Class overview
- Builders: Phoenix Shipyards, Devonport
- Operators: Australian Army
- Succeeded by: Balikpapan class
- Built: 1960
- Completed: 2
- Active: 0

General characteristics
- Type: Landing Craft Utility
- Displacement: 145 tons at full load
- Length: 79.9 ft (24.4 m)
- Beam: 24 ft (7.3 m)
- Propulsion: Four Detroit Diesel Series 71 engines
- Speed: 8 knots (15 km/h)
- Range: 1,130 mi (1,820 km)
- Capacity: 1 × Centurion tank, or; 100 infantrymen, or; 40,000 gallons of bulk fuel;
- Complement: Eight
- Notes: Ship characteristics from Gillett (1988), p. 117

= ALC 50 =

The Australian Landing Craft 50 or ALC 50 was a class of Landing Craft Utility operated by the Australian Army in the 1960s.

== History ==
The two ALC 50s were built by Phoenix Shipyards in Devonport, Tasmania and were completed in 1962 and collected for sea trials and transfer to Sydney early that year. The operating unit that accepted and ran them both was 4 Water Transport Troop, Clifton Gardens, Middle Head, Sydney. The commander and trial officer for both the trial-cum-voyage back to Sydney of the first vessel to be launched in early 1962 was Lieut.

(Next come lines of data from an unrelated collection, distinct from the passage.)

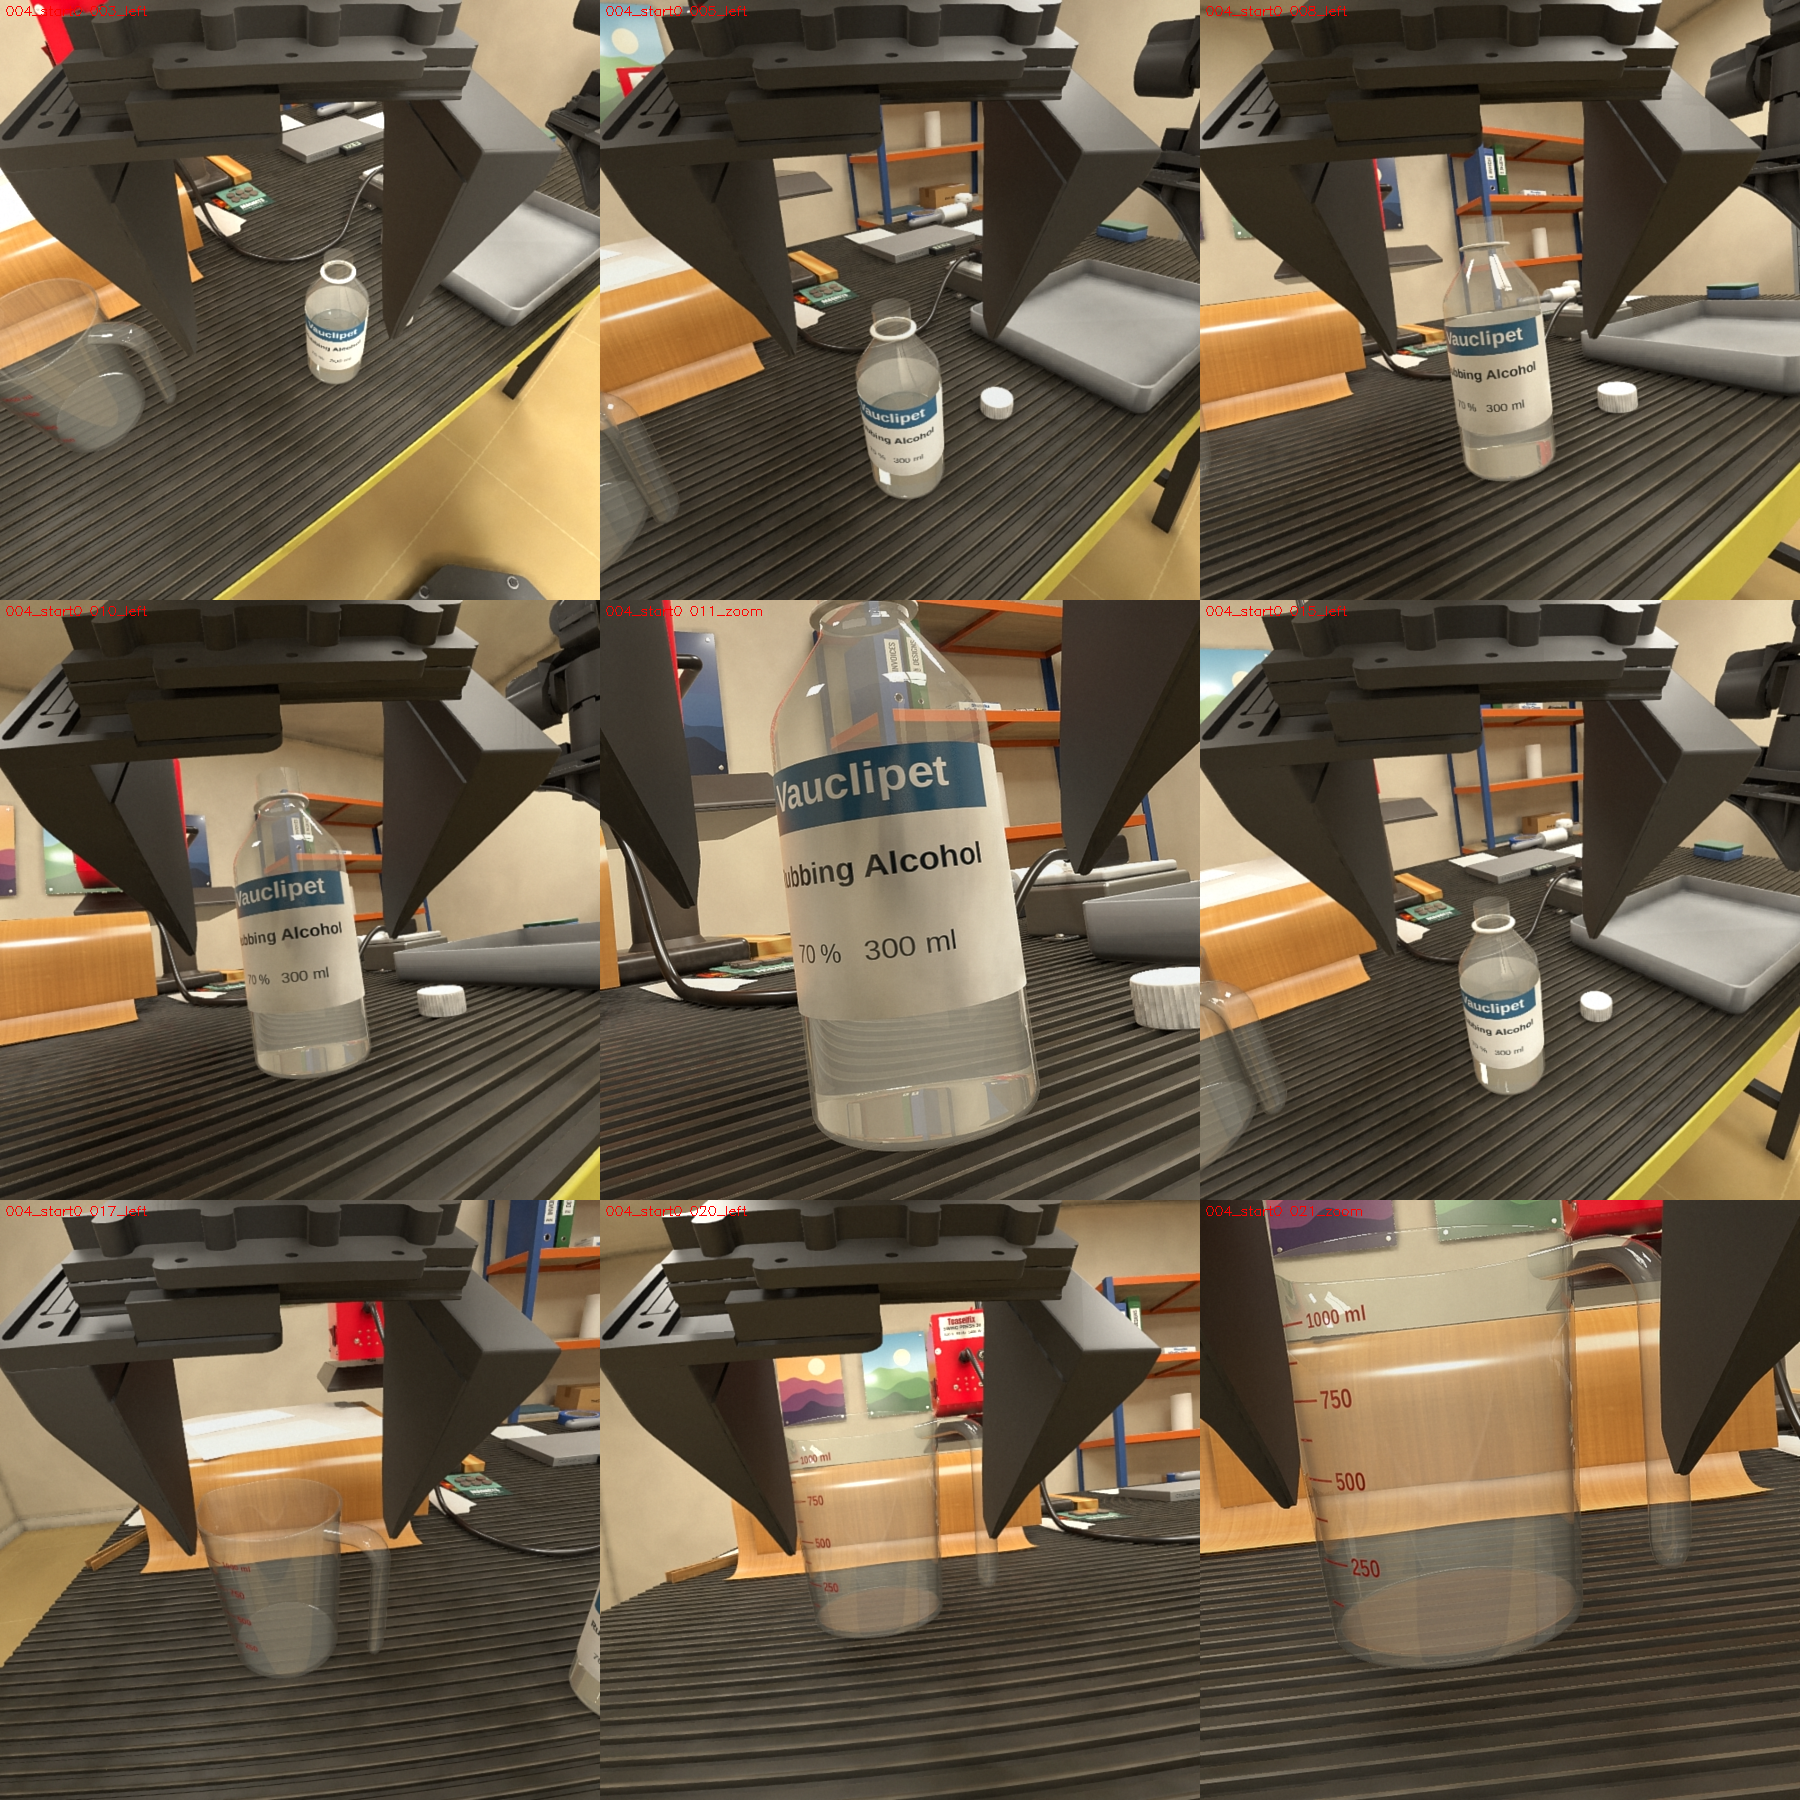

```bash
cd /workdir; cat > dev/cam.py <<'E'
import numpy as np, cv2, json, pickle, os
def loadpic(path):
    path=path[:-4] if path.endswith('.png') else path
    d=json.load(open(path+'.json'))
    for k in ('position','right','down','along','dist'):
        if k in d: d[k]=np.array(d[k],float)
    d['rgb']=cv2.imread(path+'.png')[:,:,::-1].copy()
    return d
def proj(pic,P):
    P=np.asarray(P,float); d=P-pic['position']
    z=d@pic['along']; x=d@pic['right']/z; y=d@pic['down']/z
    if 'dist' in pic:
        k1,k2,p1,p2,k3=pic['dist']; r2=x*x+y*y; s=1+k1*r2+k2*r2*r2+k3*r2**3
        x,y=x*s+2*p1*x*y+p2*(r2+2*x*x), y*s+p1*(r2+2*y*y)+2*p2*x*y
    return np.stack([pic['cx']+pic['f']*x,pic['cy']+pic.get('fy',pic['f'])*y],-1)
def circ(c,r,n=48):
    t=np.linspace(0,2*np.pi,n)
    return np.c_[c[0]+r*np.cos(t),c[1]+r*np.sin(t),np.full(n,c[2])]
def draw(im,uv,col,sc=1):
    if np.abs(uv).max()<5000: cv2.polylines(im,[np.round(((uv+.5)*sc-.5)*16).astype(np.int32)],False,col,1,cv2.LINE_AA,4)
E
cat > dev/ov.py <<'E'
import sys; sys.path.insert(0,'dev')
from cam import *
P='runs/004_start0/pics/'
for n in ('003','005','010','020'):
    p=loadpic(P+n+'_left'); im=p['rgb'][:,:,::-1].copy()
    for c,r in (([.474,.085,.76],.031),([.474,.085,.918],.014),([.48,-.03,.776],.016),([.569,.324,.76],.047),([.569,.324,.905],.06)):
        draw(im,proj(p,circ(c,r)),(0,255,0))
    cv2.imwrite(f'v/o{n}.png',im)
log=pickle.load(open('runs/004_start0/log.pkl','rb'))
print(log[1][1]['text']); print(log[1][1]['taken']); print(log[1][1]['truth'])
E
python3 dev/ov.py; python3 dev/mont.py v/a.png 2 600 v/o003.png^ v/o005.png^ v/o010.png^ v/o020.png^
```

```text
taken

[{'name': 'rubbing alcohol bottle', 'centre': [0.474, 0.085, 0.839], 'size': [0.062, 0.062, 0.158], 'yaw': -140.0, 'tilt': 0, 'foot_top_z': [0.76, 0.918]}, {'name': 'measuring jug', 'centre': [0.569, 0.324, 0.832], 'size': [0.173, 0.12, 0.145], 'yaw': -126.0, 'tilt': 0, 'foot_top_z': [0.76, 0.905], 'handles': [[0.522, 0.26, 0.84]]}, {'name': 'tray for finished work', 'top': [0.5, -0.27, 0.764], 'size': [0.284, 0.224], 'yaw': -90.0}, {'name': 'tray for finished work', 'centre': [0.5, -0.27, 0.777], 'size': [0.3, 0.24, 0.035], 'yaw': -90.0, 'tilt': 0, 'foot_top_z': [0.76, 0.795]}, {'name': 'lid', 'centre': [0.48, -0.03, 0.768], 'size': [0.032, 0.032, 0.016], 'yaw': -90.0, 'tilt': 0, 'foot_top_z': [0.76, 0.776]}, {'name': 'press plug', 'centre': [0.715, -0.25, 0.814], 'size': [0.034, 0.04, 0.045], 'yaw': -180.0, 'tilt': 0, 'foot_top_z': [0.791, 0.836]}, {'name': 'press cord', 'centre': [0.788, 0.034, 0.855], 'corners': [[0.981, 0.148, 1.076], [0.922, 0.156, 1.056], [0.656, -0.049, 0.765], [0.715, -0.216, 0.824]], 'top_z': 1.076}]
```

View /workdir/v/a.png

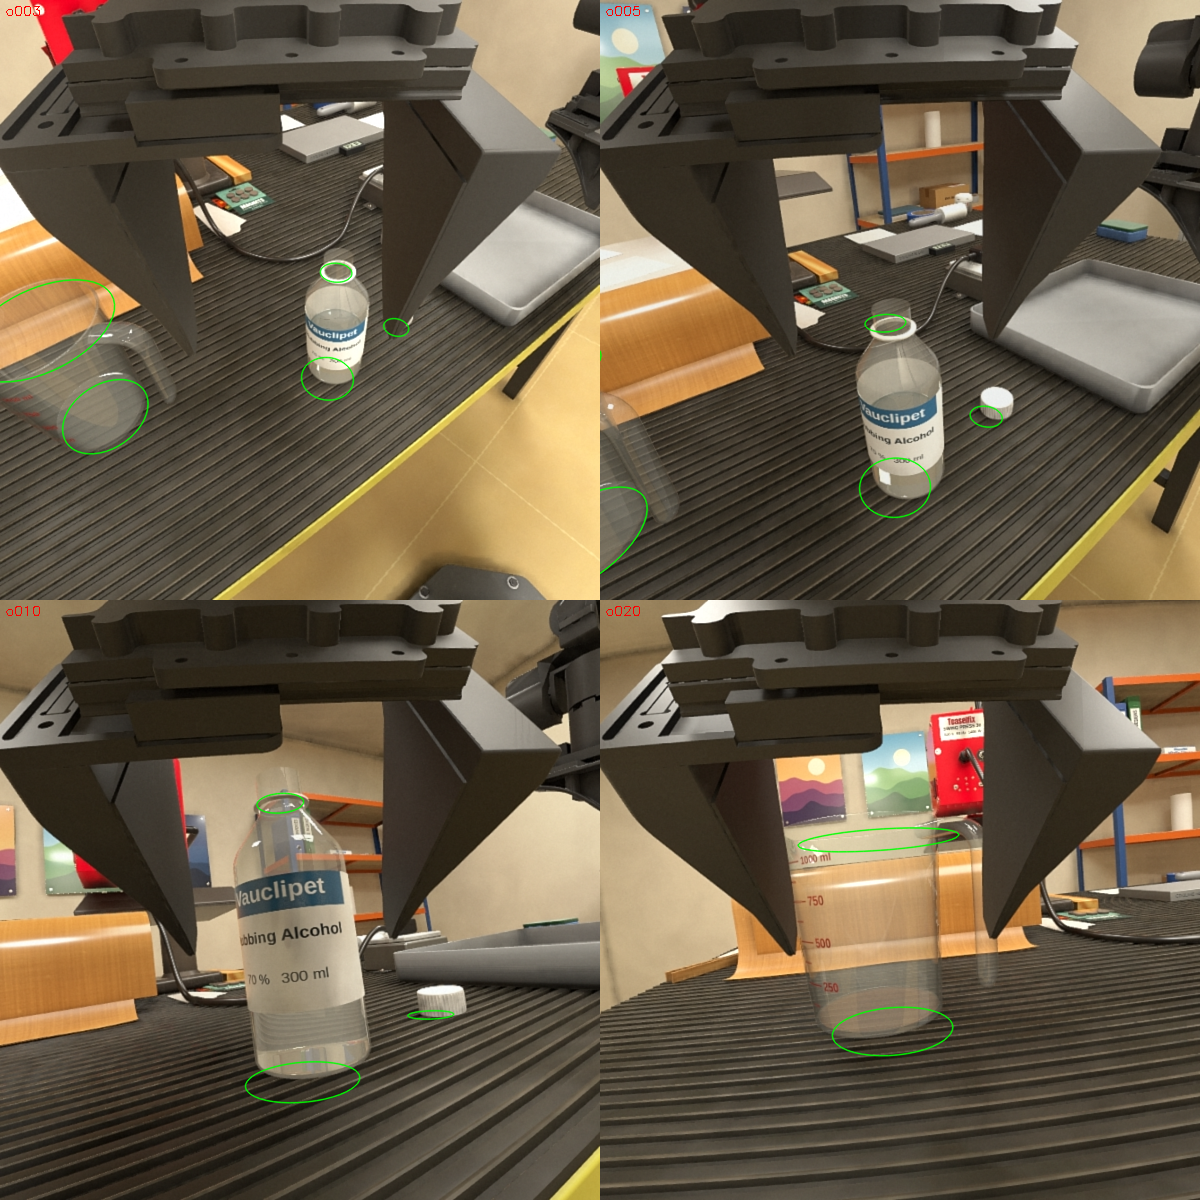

Don McDowell.

The voyage was not without difficulty and sailing through the aftermath of a gale caused conditions that saw th bow door start to "peel" externally, some engine troubles that caused a close-down on one side, one rudder pintle breaking, and the helm-wheel shake to pieces leaving only its steel skeleton. Eventually the vessel had to get towed to Sydney by the accompanying LSM, and attaching the towing bridle in heavy seas resulted in an accident that injured two of the six crew. This unhappy voyage ended with the vessel coming into Sydney Harbour with distress flags/balls hoisted, having to steer in a slow circle to port then a short burst of full astern, in an attempt to get it to dock alongside Clifton Gardens base. That the vessel was largely orange with rust by this time (and no longer bronze deep green) also did little to impress the official greeting party as news of the vessels mishaps had not been passed because of radio failure during the voyage. Despite such an eventful maiden voyage, that vessel was fixed in 4 Water Transport's own workshops and all faults repaired, leaving it to go into honourable service as shown below.

During their service with the Army they were named AB 3000 and AB 3001 and operated along the NSW and QLD coastline on army exercises. In September 1970 an ALC 50, in company with a pair of LCM8s, travelled some 880 kilometers up the Sepik River to the PNG-West Irian border. The ALC 50s were replaced by the in the early 1970s.